One who refuses to follow "the rules of the game" immediately becomes a malefactor to the authority and a hero to all the others. This man is the rebel, the creator, the destroyer. Hitler was such a man. What he did is considered as a crime by ones, but for others is believed to be a heroic deed in the name of the ideal, the dream of a lifetime. The consequence for what he did was a kind of anathema but it is nothing before the refusal to be a" part of the herd", to be deprived of individuality.

In my view every human should try not to be blinded by the morals that the system dictates. We must stand for our opinions and ideals. We shouldn't be scared to break a certain rule, because this is what makes us different. One great man once said: "he individual has always had to struggle to keep from being overwhelmed by the tribe. If you try it, you will be lonely often, and sometimes frightened. But no price is too high to pay for the privilege of owning yourself."

panmit 3 / 5  
Jan 10, 2009   #2
great sources of analytical thoughts and arguments.

In order for this to be an "advance level" essay, I encourage you to use more complex and higher standard vocabulary terms.
psitutor - / 16  
Jan 10, 2009   #3
This is a great first draft :-) However, I think you could enhance this piece~

Are you meant to write in First person? Normally academic writing is in Third Person.

You need to go over the grammar.

You have no citations/referencing; e.g., "There are certain norms that every man is supposed to follow as a citizen".

Just to note, using "man" is not 21st century academic speak, human/person/man, woman and child etc.

Some sentences are just stuck in there~ they need to be expanded on. e.g., "Yes, there are ones."

You need an introduction and conclusion.

Let me know how it goes.
songhyunwoo 3 / 7  
Jan 10, 2009   #4
This is a really good first draft but you should switch around with the words. Use higher vocab
OP yohooo 1 / 1  
Jan 11, 2009   #5
Thank you very much for your recommednations! It is really a draft and i will work on it! :)
EF_Kevin 8 / 13053  
Jan 11, 2009   #6
It is still a matter of self-consciousness and choice whether to be part of the system or not.

This (above) seems like the main idea that you are trying to convey. If you make it more specific, the whole essay will be more poignant. Revise this thesis sentence by looking at the paragraphs that follow it and re-writing it so that it is more specific but still remains well-supported by the rest of the essay.
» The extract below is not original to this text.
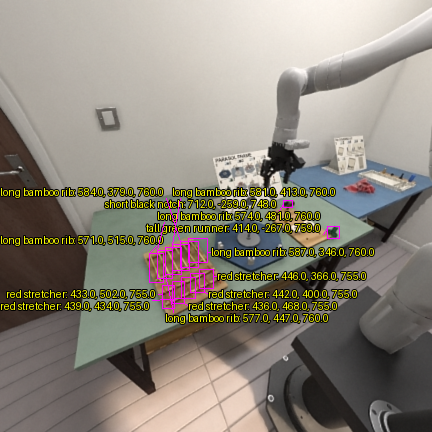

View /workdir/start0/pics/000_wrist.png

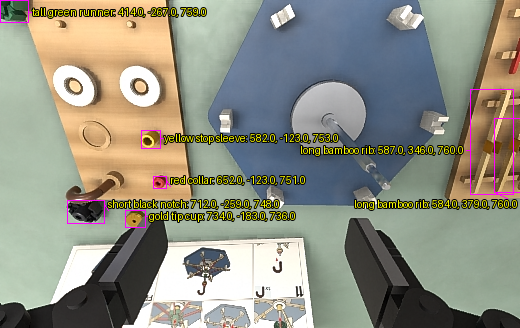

That is the power in the thesis statement; it can determine the power of the whole essay. I hope this helps!!!
EF_Sean 6 / 3460  
Jan 12, 2009   #7
A good way to start this sort of essay is by defining your key terms. So, what do you mean by "society?" Also, are you talking about "society" as a universal concept, or are you using it to refer to a specific society or set of societies (such as Western democracies)? What do you understand the phrase "rules of the game" to mean? Does it refer to laws? norms? stated social values? actual social practices? some combination of these? Also, what do understand the term "safely" to mean? Physical safety? social safety? economic safety? some combination of these? Once you have established what you mean by all of the key terms, constructing a logic argument about the relationship between them is usually easy. If you don't pick set definitions, though, logic goes out the window fairly quickly.

For instance: A man who chooses to dress and act like a "Goth" in America is defying social norms, which means he is refusing to play by the rules of the game. He suffers no government penalty for his choice. Therefore it is safe not to play by the rules of the game.

If we then take this conclusion, and turn it into a premise:

"It is safe not to play by the rules of the game."

and combine it with another premise

"A man who protests against the government publicly in China is not playing by the rules of the game."

We get the following conclusion:

"It is safe to publicly protest government policy in China."

Note that the conclusion here, though derived by perfectly valid logic, is absolutely false. That's because the terms "society" and "rules of the game" are being defined differently in the first example than they are in the second. This is why you need solid definitions to anchor your essay.